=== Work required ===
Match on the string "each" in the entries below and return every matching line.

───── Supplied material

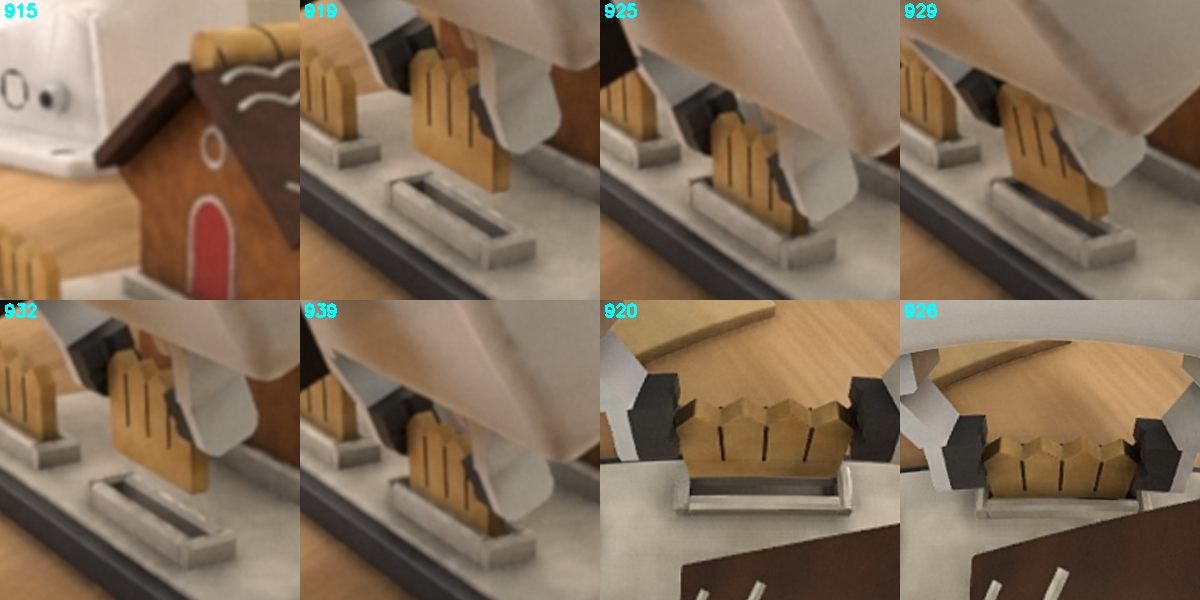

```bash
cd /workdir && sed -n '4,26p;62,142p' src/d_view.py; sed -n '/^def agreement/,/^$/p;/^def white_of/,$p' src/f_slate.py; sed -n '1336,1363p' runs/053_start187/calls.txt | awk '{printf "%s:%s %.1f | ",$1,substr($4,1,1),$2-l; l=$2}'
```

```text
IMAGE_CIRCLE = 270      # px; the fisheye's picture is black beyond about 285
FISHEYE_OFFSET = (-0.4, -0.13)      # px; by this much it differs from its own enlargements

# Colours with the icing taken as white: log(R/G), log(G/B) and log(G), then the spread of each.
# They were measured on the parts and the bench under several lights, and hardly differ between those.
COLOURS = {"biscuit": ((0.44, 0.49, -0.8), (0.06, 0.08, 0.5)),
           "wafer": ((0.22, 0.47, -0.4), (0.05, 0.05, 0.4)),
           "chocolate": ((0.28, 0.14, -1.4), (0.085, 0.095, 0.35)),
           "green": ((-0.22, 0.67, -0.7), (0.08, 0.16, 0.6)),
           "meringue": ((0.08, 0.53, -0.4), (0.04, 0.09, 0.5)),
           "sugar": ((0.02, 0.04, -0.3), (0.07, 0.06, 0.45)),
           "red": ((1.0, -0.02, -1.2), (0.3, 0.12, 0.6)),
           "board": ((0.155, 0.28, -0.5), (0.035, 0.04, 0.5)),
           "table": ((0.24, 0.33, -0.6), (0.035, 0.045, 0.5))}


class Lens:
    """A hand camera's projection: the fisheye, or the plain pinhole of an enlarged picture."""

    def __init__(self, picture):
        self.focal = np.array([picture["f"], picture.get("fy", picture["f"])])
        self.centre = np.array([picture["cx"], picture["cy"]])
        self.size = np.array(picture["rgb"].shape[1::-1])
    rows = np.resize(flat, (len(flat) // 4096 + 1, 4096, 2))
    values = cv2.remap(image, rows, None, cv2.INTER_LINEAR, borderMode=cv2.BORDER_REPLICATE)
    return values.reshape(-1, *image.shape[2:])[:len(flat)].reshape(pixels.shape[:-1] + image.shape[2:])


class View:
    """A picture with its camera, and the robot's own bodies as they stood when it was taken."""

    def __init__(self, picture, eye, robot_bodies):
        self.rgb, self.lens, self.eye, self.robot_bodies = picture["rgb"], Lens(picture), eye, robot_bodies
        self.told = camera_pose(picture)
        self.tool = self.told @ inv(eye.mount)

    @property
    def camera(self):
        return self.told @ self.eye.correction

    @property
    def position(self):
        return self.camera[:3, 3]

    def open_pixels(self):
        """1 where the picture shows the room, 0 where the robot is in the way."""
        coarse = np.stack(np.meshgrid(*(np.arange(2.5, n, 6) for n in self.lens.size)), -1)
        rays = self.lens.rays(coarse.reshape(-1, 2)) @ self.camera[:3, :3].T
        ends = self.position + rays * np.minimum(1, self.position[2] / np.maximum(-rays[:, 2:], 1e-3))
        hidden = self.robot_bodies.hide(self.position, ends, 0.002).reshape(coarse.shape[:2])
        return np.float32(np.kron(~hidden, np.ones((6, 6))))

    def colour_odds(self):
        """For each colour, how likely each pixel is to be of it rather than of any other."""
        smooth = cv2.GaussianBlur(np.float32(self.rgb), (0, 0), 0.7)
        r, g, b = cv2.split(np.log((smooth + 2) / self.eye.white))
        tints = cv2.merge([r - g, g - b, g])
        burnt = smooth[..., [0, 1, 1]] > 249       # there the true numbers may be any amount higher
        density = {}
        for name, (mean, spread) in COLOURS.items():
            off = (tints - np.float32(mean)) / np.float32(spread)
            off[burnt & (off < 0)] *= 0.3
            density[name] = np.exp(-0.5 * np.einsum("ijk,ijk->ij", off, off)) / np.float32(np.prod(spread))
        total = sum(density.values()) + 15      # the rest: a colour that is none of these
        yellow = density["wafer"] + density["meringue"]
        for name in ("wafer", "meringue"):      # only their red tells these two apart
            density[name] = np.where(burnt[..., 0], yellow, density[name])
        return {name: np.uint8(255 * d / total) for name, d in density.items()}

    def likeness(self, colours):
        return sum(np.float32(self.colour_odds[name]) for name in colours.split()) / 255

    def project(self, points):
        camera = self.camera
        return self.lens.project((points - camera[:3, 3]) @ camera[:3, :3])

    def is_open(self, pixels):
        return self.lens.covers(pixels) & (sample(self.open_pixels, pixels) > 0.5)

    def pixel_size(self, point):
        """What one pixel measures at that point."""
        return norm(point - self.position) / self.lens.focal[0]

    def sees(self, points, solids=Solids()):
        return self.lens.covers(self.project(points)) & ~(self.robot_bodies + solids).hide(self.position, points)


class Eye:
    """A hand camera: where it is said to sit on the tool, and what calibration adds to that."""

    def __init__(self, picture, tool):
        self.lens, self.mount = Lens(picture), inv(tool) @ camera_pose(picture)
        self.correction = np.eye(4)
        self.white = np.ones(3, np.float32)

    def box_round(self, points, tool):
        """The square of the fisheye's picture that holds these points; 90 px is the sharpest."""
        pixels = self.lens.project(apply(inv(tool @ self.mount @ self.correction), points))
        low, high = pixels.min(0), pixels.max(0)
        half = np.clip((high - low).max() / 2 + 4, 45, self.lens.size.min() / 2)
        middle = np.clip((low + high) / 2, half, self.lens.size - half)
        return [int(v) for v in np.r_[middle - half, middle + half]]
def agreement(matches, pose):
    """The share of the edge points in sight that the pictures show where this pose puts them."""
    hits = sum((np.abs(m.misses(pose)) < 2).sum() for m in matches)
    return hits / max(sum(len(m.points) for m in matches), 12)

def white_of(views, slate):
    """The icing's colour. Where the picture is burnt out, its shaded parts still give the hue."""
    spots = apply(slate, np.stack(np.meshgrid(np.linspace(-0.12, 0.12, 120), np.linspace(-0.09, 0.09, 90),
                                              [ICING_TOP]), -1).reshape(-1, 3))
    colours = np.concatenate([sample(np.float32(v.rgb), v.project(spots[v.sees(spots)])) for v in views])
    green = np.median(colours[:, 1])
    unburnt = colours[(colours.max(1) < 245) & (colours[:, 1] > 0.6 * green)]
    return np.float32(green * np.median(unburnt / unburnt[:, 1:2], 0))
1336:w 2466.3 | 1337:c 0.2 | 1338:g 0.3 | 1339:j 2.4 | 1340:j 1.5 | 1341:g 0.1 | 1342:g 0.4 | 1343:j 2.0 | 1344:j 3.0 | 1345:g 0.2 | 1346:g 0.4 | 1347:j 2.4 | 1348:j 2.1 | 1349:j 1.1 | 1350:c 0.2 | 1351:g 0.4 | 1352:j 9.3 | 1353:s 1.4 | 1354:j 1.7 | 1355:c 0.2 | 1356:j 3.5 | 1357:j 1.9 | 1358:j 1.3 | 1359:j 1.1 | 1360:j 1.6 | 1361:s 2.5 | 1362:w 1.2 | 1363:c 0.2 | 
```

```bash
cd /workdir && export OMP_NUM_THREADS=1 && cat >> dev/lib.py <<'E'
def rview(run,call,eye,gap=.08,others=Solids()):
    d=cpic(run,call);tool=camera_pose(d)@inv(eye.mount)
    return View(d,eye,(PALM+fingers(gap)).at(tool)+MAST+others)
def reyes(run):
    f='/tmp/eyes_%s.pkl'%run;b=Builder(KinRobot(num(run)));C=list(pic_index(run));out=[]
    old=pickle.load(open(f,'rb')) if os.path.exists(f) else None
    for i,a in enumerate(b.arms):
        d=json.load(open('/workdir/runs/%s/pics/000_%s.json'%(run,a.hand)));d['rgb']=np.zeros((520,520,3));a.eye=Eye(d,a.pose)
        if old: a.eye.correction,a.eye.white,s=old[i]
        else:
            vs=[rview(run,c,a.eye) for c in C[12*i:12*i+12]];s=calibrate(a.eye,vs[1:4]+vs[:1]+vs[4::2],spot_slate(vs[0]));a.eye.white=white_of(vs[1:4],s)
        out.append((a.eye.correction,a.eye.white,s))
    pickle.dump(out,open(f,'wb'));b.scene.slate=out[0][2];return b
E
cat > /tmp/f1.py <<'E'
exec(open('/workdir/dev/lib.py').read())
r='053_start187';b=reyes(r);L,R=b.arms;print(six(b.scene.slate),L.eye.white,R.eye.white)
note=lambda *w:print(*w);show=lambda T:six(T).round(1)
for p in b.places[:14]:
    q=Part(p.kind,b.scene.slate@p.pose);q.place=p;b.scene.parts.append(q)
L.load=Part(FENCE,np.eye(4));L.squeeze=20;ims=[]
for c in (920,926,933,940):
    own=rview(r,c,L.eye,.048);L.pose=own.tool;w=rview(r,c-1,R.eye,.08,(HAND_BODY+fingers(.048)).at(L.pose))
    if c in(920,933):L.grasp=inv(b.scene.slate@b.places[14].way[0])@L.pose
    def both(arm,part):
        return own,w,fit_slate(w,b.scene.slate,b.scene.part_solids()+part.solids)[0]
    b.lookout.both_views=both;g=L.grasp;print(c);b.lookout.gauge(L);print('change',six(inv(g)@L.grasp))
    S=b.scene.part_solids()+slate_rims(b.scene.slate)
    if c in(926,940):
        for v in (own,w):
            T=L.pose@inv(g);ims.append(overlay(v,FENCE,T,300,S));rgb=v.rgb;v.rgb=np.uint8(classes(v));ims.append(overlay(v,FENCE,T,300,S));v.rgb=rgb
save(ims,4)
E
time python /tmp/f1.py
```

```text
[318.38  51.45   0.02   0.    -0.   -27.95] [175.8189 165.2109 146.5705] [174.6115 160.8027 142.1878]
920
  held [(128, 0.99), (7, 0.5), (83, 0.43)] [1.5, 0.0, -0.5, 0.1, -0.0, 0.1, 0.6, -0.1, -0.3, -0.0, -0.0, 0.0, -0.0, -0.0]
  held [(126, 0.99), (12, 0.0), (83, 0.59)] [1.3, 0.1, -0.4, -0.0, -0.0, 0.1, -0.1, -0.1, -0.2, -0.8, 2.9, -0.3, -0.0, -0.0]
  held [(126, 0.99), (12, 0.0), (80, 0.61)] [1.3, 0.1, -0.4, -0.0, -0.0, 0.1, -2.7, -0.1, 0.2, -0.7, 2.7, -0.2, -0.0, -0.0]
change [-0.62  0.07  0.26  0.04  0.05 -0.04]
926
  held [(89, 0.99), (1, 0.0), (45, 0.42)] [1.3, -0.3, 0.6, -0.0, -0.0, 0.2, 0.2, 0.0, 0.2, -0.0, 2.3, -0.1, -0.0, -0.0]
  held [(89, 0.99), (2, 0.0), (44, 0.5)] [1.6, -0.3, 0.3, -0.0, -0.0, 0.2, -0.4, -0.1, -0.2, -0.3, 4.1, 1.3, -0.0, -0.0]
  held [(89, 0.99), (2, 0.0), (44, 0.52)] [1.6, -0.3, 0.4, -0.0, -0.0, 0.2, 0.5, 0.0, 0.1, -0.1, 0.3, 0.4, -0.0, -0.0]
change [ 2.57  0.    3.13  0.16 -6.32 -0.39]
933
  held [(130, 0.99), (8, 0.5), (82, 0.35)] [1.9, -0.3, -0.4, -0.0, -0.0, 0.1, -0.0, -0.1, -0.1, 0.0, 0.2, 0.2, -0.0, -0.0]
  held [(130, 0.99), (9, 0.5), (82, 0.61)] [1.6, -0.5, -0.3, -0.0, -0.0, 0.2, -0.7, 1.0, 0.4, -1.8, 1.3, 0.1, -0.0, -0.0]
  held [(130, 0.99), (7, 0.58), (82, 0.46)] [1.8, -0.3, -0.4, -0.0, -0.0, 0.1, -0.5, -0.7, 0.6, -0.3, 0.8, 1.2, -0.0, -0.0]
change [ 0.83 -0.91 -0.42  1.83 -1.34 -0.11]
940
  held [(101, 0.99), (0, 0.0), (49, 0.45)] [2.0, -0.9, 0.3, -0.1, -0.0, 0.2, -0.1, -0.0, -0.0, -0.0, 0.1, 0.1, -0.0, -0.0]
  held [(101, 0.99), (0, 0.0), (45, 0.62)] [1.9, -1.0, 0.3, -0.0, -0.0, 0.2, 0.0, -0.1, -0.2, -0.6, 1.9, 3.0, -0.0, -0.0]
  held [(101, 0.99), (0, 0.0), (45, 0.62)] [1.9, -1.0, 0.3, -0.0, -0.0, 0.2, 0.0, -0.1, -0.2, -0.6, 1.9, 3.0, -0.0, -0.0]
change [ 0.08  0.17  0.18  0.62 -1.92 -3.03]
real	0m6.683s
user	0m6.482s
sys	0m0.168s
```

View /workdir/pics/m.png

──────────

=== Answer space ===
# Colours with the icing taken as white: log(R/G), log(G/B) and log(G), then the spread of each.
        """For each colour, how likely each pixel is to be of it rather than of any other."""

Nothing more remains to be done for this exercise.